A young physician I remember meeting in Somalia at the height of the civil war, working in a tent lit by kerosene lantern...trying desperately to save a young Somali child who had been gravely wounded by shrapnel. A young Chinese student stopped in a back alley of Beijing at the time of Tienanmen Square, in the most eloquent possible terms, described the hopes of his generation for a better, freer life in China. Also Greg Mortenson, who has become a kind of folk hero in this country, the author of Three Cups of Tea, on rebuilding schools in Afghanistan and an attempt to reach Islamic people in a new way, beyond military power.
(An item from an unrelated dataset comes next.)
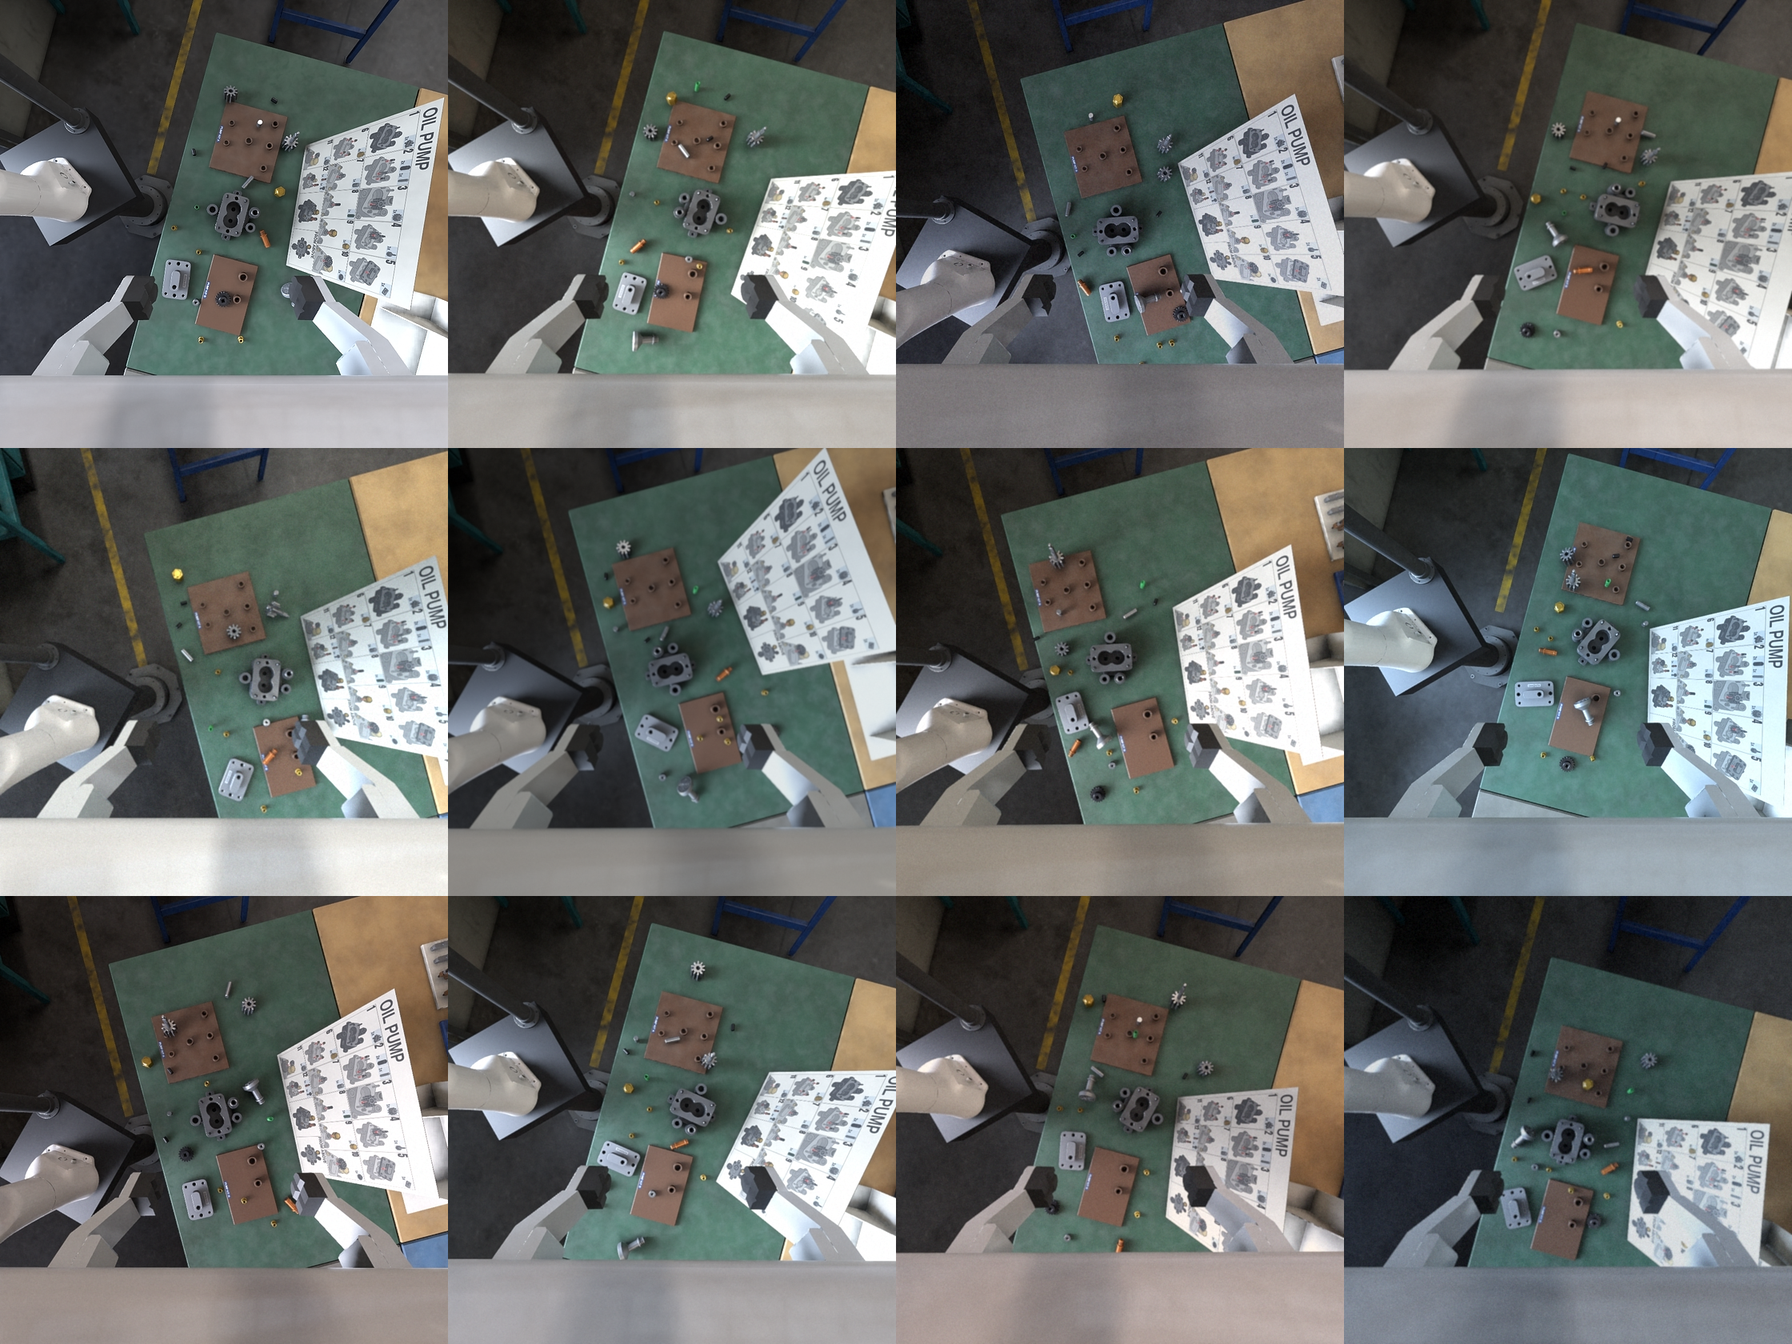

Those are the people who have left a lasting impression on me, and they continue to do so across this country and around the world. When I left Nightly News, I said I'm not only going to spend my time in speeches...But I continue to be energized and inspired by the young and old men and women representing a wide range of ethnicity and interests, unhinged from the comforts of their homes, only to put their boots on the ground, their hands in the earth, and spend their nights in scary places, to make this precious planet a better place for all of us.

I encounter them around the world, as I did this last year in Rwanda, the year before that in Pakistan in earthquake-ravaged zones, in Rwanda which was the site of a terrible genocide in 1994; they're trying desperately to reconcile that tiny, tortured country. The NGO workers I'm familiar with, including an organization called International Rescue, they'll go to mountaintop villages and they have workout sessions in which the [wealthy organizers] sit across from the families [whose homes and land] have been destroyed. It's hard, emotional work. Then these workers can go back, and facilitators, can collect the data in a central place and analyze...a country which has such a primitive infrastructure.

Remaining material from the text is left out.